Can you suggest some good resources where best practices in OOP design are presented? I'm planning to start a project in my spare time and I want it to be my learning project in correct OOP design..
Allen Holub made a big splash with "Why getter and setter methods are evil" back in 2003.
It's great that you've found and read the article. I admire anybody who's learning and thinking critically about what they're doing.
But take Mr. Holub with a grain of salt.
This is one view that got a lot of attention for its extreme position and the use of the word "evil", but it hasn't set the world on fire or been generally accepted as dogma.
Look at C#: they actually added syntactic sugar to the language to make get/set operations easier to write. Either this confirms someone's view of Microsoft as an evil empire or contradicts Mr. Holub's statement.
The fact is that people write objects so that clients can manipulate state. It doesn't mean that every object written that way is wrong, evil, or unworkable.
The extreme view is not practical.
"Encapsulate your fields" so I learned to create class give it some fields, create getters, setters
Python folks do not do this. Yet, they are still doing OO programming. Clearly, fussy getters and setters aren't essential.
They're common, because of limitations in C++ and Java. But they don't seem to be essential.
Python folks use properties sometimes to create a getter and setter functions that look like a simple attribute.
The point is that "Encapsulation" is a Design strategy. It has little or nothing to do with the implementation. You can have all public attributes, and still a nicely encapsulated design.
Also note that many people worry about "someone else" who "violates" the design by directly accessing attributes. I suppose this could happen, but then the class would stop working correctly.
In C++ (and Java) where you cannot see the source, it can be hard to understand the interface, so you need lots of hints. private methods, explicit getters and setters, etc.
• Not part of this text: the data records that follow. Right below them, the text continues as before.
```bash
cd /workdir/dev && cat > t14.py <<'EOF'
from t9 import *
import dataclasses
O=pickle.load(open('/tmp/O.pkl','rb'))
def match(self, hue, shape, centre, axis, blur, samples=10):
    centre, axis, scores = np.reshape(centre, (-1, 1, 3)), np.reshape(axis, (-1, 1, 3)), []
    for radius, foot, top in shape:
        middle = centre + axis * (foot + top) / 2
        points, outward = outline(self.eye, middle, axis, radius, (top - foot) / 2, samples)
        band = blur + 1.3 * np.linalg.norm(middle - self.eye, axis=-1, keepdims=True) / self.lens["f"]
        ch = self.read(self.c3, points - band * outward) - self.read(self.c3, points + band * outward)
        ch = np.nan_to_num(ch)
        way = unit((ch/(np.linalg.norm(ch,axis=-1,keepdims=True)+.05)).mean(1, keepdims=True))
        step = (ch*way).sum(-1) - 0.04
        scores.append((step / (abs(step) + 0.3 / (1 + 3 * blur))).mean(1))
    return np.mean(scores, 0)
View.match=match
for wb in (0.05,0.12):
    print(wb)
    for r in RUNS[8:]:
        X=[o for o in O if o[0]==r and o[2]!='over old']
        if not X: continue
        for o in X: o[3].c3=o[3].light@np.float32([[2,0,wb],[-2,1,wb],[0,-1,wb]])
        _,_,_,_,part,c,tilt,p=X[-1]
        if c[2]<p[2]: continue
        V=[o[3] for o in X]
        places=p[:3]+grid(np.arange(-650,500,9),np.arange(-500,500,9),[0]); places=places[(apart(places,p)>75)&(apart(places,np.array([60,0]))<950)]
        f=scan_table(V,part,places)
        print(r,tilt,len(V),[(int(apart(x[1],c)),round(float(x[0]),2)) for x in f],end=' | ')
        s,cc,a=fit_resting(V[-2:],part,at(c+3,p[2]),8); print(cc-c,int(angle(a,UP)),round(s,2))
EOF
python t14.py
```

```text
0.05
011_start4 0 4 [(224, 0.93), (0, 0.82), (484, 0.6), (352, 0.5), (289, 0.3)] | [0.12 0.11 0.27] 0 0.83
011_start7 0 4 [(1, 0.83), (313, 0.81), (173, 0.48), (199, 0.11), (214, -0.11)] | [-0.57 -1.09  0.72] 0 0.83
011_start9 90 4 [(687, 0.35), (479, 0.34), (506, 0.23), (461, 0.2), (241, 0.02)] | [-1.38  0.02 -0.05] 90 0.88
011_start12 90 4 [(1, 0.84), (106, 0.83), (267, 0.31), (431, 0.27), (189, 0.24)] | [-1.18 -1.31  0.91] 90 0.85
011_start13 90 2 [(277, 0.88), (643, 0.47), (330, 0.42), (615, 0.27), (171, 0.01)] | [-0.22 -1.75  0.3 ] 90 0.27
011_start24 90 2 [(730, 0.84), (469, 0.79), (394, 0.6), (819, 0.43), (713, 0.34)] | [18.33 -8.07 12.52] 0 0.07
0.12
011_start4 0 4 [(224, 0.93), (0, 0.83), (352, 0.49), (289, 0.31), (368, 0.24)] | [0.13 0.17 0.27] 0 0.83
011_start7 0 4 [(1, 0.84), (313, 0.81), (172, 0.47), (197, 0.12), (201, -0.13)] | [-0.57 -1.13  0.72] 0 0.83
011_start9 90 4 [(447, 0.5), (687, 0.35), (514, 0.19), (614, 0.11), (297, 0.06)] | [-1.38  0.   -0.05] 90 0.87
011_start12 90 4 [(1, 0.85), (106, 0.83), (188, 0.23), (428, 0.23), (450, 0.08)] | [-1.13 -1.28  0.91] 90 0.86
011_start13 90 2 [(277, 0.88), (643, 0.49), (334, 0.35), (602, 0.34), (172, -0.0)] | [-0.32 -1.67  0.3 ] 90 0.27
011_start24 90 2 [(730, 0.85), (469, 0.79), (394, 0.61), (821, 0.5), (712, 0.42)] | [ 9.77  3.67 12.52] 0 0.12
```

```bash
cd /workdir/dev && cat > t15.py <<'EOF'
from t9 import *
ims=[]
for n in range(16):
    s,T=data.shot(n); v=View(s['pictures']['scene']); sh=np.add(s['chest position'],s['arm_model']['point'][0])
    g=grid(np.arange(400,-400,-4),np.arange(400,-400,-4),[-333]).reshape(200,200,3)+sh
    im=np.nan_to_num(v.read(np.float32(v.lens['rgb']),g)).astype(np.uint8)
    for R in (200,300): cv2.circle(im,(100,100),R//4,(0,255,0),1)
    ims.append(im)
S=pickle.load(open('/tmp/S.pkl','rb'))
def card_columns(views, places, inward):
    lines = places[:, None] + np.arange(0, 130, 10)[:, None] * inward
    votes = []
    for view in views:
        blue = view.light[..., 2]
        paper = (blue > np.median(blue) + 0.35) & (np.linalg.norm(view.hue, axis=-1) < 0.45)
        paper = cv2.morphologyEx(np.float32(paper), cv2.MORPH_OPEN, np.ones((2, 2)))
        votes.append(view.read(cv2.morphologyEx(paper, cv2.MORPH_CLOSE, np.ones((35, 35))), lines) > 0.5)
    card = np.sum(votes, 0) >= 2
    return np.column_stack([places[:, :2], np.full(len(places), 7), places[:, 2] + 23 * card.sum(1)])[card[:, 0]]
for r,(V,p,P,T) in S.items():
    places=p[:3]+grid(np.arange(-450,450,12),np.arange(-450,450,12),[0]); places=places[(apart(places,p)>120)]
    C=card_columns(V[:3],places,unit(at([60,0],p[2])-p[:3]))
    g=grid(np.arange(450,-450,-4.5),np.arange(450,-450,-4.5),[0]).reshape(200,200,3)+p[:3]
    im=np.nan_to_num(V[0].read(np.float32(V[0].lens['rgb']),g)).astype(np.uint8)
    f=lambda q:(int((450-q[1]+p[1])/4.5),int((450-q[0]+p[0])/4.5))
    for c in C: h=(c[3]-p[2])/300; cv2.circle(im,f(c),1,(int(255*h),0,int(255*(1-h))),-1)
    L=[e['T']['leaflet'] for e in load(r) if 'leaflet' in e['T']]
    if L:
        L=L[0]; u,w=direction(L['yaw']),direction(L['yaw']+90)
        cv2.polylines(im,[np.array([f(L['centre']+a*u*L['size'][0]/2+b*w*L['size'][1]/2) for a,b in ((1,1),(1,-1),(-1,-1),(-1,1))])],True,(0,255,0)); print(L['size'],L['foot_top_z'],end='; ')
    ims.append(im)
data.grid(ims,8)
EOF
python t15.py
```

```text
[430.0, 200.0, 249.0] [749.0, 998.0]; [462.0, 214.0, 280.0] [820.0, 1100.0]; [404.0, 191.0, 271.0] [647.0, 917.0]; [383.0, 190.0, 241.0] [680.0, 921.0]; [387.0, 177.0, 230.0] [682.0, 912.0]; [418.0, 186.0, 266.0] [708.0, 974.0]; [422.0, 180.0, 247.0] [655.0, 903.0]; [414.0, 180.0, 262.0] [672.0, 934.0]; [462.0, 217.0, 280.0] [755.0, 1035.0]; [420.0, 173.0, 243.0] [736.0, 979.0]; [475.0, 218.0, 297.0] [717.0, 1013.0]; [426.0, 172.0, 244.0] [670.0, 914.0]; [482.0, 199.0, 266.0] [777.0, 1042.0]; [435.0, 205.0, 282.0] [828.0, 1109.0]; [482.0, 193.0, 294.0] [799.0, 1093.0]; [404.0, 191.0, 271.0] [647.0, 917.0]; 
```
In Python, where you can see all the source, it's trivial to understand the interface. We don't need to provide so many hints. As we say "Use the source, Luke" and "We're all adults here." We're all able to see the source, we don't need to be fussy about piling on getters and setters to provide yet more hints as to how the API works.
For instance displaying/rendering object that is "data" class - let's say Person, that has name and date of birth. Should the class have method for displaying the object where some Renderer would be passed as an argument?
Good idea.
Wouldn't that violate principle that class should have only one purpose (in this case store state) so it should not care about presentation of this object.
That's why the Render object is separate. Your design is quite nice.
No reason why a Person object can't call a general-purpose renderer and still have a narrow set of responsibilities. After all the Person object is responsible for the attributes, and passing those attributes to a Renderer is well within it's responsibilities.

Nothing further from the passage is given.